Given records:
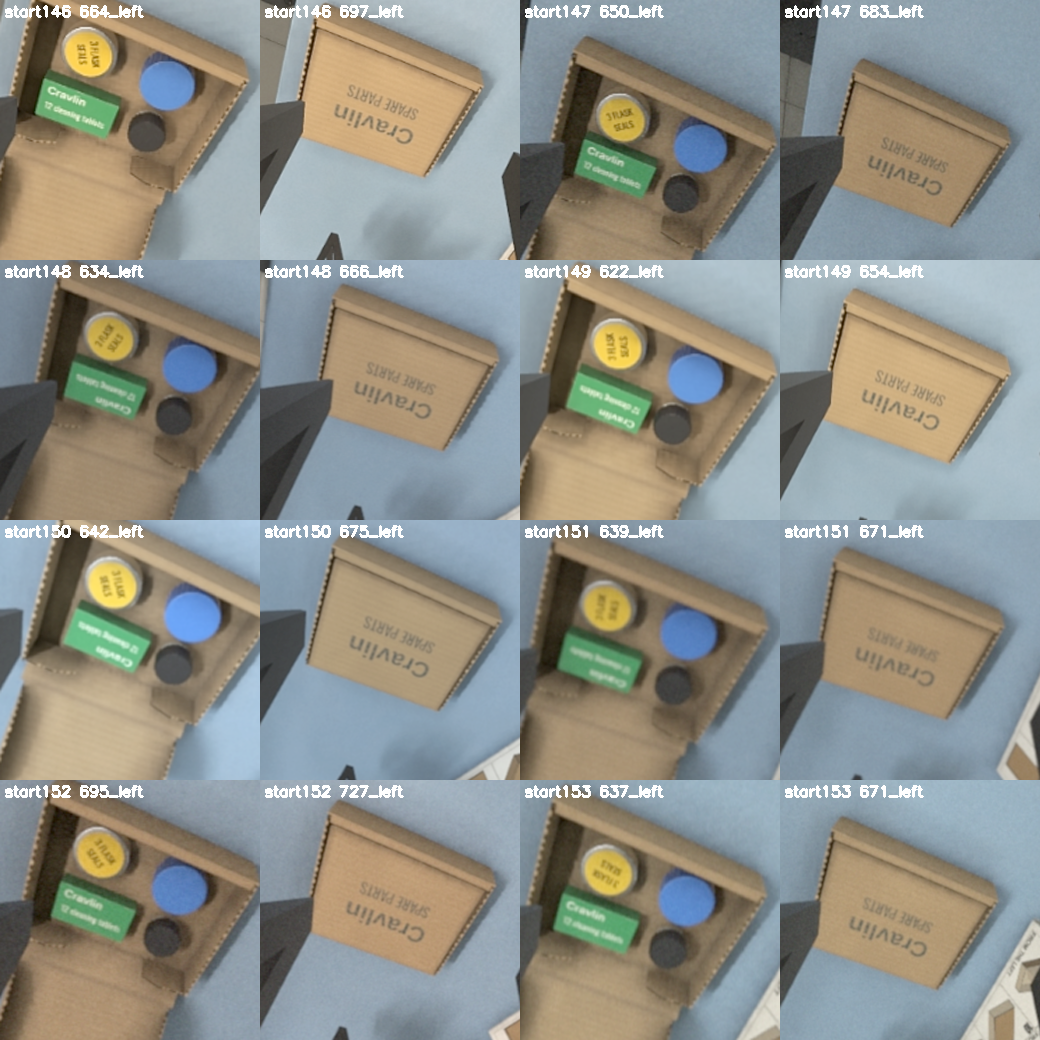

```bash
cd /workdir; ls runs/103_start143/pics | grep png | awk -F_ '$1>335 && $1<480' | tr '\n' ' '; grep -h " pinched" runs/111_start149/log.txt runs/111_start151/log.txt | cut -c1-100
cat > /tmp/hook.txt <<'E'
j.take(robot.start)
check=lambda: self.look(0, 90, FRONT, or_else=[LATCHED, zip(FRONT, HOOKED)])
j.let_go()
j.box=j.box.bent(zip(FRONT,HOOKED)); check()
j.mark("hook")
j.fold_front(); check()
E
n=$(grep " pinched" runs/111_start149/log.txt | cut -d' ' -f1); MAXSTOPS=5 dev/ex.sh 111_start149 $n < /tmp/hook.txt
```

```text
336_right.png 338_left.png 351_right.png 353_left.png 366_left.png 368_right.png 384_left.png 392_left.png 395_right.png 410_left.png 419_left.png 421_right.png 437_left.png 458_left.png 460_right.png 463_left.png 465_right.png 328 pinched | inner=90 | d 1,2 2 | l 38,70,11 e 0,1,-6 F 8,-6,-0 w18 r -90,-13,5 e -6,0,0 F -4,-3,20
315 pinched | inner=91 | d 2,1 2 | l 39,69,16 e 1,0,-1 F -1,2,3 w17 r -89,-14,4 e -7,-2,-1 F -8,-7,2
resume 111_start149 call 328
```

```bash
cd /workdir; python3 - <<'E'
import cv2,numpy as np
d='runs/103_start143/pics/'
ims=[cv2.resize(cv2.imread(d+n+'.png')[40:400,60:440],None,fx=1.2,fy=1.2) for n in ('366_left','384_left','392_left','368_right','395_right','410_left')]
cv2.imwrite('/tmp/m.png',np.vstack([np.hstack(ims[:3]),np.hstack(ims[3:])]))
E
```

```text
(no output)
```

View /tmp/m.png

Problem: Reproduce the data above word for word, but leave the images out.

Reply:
```bash
cd /workdir; ls runs/103_start143/pics | grep png | awk -F_ '$1>335 && $1<480' | tr '\n' ' '; grep -h " pinched" runs/111_start149/log.txt runs/111_start151/log.txt | cut -c1-100
cat > /tmp/hook.txt <<'E'
j.take(robot.start)
check=lambda: self.look(0, 90, FRONT, or_else=[LATCHED, zip(FRONT, HOOKED)])
j.let_go()
j.box=j.box.bent(zip(FRONT,HOOKED)); check()
j.mark("hook")
j.fold_front(); check()
E
n=$(grep " pinched" runs/111_start149/log.txt | cut -d' ' -f1); MAXSTOPS=5 dev/ex.sh 111_start149 $n < /tmp/hook.txt
```

```text
336_right.png 338_left.png 351_right.png 353_left.png 366_left.png 368_right.png 384_left.png 392_left.png 395_right.png 410_left.png 419_left.png 421_right.png 437_left.png 458_left.png 460_right.png 463_left.png 465_right.png 328 pinched | inner=90 | d 1,2 2 | l 38,70,11 e 0,1,-6 F 8,-6,-0 w18 r -90,-13,5 e -6,0,0 F -4,-3,20
315 pinched | inner=91 | d 2,1 2 | l 39,69,16 e 1,0,-1 F -1,2,3 w17 r -89,-14,4 e -7,-2,-1 F -8,-7,2
resume 111_start149 call 328
```

```bash
cd /workdir; python3 - <<'E'
import cv2,numpy as np
d='runs/103_start143/pics/'
ims=[cv2.resize(cv2.imread(d+n+'.png')[40:400,60:440],None,fx=1.2,fy=1.2) for n in ('366_left','384_left','392_left','368_right','395_right','410_left')]
cv2.imwrite('/tmp/m.png',np.vstack([np.hstack(ims[:3]),np.hstack(ims[3:])]))
E
```

```text
(no output)
```

View /tmp/m.png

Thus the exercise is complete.